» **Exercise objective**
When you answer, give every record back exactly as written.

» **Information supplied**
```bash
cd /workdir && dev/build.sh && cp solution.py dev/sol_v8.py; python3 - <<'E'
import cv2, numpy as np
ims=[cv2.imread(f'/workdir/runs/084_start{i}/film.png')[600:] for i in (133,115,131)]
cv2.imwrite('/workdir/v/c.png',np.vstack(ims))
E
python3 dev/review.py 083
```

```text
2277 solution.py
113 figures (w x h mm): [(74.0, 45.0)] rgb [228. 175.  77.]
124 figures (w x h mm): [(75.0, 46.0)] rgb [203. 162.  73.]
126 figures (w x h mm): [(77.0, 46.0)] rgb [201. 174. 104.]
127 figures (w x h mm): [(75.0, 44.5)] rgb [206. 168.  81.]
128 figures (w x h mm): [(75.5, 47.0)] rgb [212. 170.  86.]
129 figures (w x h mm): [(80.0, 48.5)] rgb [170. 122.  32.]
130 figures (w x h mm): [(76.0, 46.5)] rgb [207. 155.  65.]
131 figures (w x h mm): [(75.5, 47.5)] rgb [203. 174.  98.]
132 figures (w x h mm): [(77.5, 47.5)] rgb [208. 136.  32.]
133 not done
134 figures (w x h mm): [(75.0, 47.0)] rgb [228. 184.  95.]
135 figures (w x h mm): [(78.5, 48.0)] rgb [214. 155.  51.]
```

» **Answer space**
```bash
cd /workdir && dev/build.sh && cp solution.py dev/sol_v8.py; python3 - <<'E'
import cv2, numpy as np
ims=[cv2.imread(f'/workdir/runs/084_start{i}/film.png')[600:] for i in (133,115,131)]
cv2.imwrite('/workdir/v/c.png',np.vstack(ims))
E
python3 dev/review.py 083
```

```text
2277 solution.py
113 figures (w x h mm): [(74.0, 45.0)] rgb [228. 175.  77.]
124 figures (w x h mm): [(75.0, 46.0)] rgb [203. 162.  73.]
126 figures (w x h mm): [(77.0, 46.0)] rgb [201. 174. 104.]
127 figures (w x h mm): [(75.0, 44.5)] rgb [206. 168.  81.]
128 figures (w x h mm): [(75.5, 47.0)] rgb [212. 170.  86.]
129 figures (w x h mm): [(80.0, 48.5)] rgb [170. 122.  32.]
130 figures (w x h mm): [(76.0, 46.5)] rgb [207. 155.  65.]
131 figures (w x h mm): [(75.5, 47.5)] rgb [203. 174.  98.]
132 figures (w x h mm): [(77.5, 47.5)] rgb [208. 136.  32.]
133 not done
134 figures (w x h mm): [(75.0, 47.0)] rgb [228. 184.  95.]
135 figures (w x h mm): [(78.5, 48.0)] rgb [214. 155.  51.]
```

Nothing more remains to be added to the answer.